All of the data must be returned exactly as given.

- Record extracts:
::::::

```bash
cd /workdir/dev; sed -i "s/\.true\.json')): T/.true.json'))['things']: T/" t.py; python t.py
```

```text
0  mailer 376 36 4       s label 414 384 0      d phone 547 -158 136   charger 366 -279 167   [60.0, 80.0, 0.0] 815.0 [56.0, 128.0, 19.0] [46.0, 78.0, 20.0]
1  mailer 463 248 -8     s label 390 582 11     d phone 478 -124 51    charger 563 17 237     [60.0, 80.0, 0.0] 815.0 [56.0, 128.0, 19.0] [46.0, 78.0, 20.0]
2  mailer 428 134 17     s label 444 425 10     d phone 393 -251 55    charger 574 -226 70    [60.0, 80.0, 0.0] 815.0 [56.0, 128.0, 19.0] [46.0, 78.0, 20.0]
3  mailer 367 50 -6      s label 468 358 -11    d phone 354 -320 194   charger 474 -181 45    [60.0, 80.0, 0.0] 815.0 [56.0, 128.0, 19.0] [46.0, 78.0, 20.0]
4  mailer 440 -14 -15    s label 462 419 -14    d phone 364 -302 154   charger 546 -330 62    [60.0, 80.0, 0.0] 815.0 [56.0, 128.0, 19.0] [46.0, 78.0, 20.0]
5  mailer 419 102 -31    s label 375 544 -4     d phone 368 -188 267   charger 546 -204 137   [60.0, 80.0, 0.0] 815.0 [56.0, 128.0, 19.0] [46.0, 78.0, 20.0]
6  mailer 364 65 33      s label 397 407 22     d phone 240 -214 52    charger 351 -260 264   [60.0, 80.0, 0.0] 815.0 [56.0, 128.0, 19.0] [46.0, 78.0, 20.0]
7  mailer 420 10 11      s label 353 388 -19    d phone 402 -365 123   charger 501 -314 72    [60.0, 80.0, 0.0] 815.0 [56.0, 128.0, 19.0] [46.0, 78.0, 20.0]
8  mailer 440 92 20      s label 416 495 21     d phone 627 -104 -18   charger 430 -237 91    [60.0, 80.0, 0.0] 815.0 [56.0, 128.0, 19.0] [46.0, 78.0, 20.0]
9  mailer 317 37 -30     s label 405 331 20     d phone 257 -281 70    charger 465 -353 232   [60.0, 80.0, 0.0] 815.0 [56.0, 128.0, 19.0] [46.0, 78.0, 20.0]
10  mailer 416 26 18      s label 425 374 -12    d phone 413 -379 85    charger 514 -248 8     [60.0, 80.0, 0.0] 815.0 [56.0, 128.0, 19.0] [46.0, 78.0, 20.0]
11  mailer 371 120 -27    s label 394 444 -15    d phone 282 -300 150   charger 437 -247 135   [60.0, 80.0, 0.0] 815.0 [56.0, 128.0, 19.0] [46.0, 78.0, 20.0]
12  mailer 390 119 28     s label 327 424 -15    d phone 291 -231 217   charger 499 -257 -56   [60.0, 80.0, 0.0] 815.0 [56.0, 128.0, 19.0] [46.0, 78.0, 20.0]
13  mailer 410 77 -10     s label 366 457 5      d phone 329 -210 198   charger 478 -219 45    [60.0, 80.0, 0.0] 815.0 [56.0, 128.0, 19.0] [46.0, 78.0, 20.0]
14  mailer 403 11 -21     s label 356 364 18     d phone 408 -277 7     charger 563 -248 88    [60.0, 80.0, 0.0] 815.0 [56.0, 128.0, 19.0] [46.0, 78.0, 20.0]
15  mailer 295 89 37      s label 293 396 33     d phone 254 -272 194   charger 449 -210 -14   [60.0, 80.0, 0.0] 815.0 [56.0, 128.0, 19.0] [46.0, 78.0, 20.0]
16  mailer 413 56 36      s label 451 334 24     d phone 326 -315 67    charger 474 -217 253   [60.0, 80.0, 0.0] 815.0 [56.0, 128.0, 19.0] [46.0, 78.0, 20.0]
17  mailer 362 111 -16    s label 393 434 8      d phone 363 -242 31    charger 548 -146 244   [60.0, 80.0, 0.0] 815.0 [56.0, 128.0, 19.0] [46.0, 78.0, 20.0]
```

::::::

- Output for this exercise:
```bash
cd /workdir/dev; sed -i "s/\.true\.json')): T/.true.json'))['things']: T/" t.py; python t.py
```

```text
0  mailer 376 36 4       s label 414 384 0      d phone 547 -158 136   charger 366 -279 167   [60.0, 80.0, 0.0] 815.0 [56.0, 128.0, 19.0] [46.0, 78.0, 20.0]
1  mailer 463 248 -8     s label 390 582 11     d phone 478 -124 51    charger 563 17 237     [60.0, 80.0, 0.0] 815.0 [56.0, 128.0, 19.0] [46.0, 78.0, 20.0]
2  mailer 428 134 17     s label 444 425 10     d phone 393 -251 55    charger 574 -226 70    [60.0, 80.0, 0.0] 815.0 [56.0, 128.0, 19.0] [46.0, 78.0, 20.0]
3  mailer 367 50 -6      s label 468 358 -11    d phone 354 -320 194   charger 474 -181 45    [60.0, 80.0, 0.0] 815.0 [56.0, 128.0, 19.0] [46.0, 78.0, 20.0]
4  mailer 440 -14 -15    s label 462 419 -14    d phone 364 -302 154   charger 546 -330 62    [60.0, 80.0, 0.0] 815.0 [56.0, 128.0, 19.0] [46.0, 78.0, 20.0]
5  mailer 419 102 -31    s label 375 544 -4     d phone 368 -188 267   charger 546 -204 137   [60.0, 80.0, 0.0] 815.0 [56.0, 128.0, 19.0] [46.0, 78.0, 20.0]
6  mailer 364 65 33      s label 397 407 22     d phone 240 -214 52    charger 351 -260 264   [60.0, 80.0, 0.0] 815.0 [56.0, 128.0, 19.0] [46.0, 78.0, 20.0]
7  mailer 420 10 11      s label 353 388 -19    d phone 402 -365 123   charger 501 -314 72    [60.0, 80.0, 0.0] 815.0 [56.0, 128.0, 19.0] [46.0, 78.0, 20.0]
8  mailer 440 92 20      s label 416 495 21     d phone 627 -104 -18   charger 430 -237 91    [60.0, 80.0, 0.0] 815.0 [56.0, 128.0, 19.0] [46.0, 78.0, 20.0]
9  mailer 317 37 -30     s label 405 331 20     d phone 257 -281 70    charger 465 -353 232   [60.0, 80.0, 0.0] 815.0 [56.0, 128.0, 19.0] [46.0, 78.0, 20.0]
10  mailer 416 26 18      s label 425 374 -12    d phone 413 -379 85    charger 514 -248 8     [60.0, 80.0, 0.0] 815.0 [56.0, 128.0, 19.0] [46.0, 78.0, 20.0]
11  mailer 371 120 -27    s label 394 444 -15    d phone 282 -300 150   charger 437 -247 135   [60.0, 80.0, 0.0] 815.0 [56.0, 128.0, 19.0] [46.0, 78.0, 20.0]
12  mailer 390 119 28     s label 327 424 -15    d phone 291 -231 217   charger 499 -257 -56   [60.0, 80.0, 0.0] 815.0 [56.0, 128.0, 19.0] [46.0, 78.0, 20.0]
13  mailer 410 77 -10     s label 366 457 5      d phone 329 -210 198   charger 478 -219 45    [60.0, 80.0, 0.0] 815.0 [56.0, 128.0, 19.0] [46.0, 78.0, 20.0]
14  mailer 403 11 -21     s label 356 364 18     d phone 408 -277 7     charger 563 -248 88    [60.0, 80.0, 0.0] 815.0 [56.0, 128.0, 19.0] [46.0, 78.0, 20.0]
15  mailer 295 89 37      s label 293 396 33     d phone 254 -272 194   charger 449 -210 -14   [60.0, 80.0, 0.0] 815.0 [56.0, 128.0, 19.0] [46.0, 78.0, 20.0]
16  mailer 413 56 36      s label 451 334 24     d phone 326 -315 67    charger 474 -217 253   [60.0, 80.0, 0.0] 815.0 [56.0, 128.0, 19.0] [46.0, 78.0, 20.0]
17  mailer 362 111 -16    s label 393 434 8      d phone 363 -242 31    charger 548 -146 244   [60.0, 80.0, 0.0] 815.0 [56.0, 128.0, 19.0] [46.0, 78.0, 20.0]
```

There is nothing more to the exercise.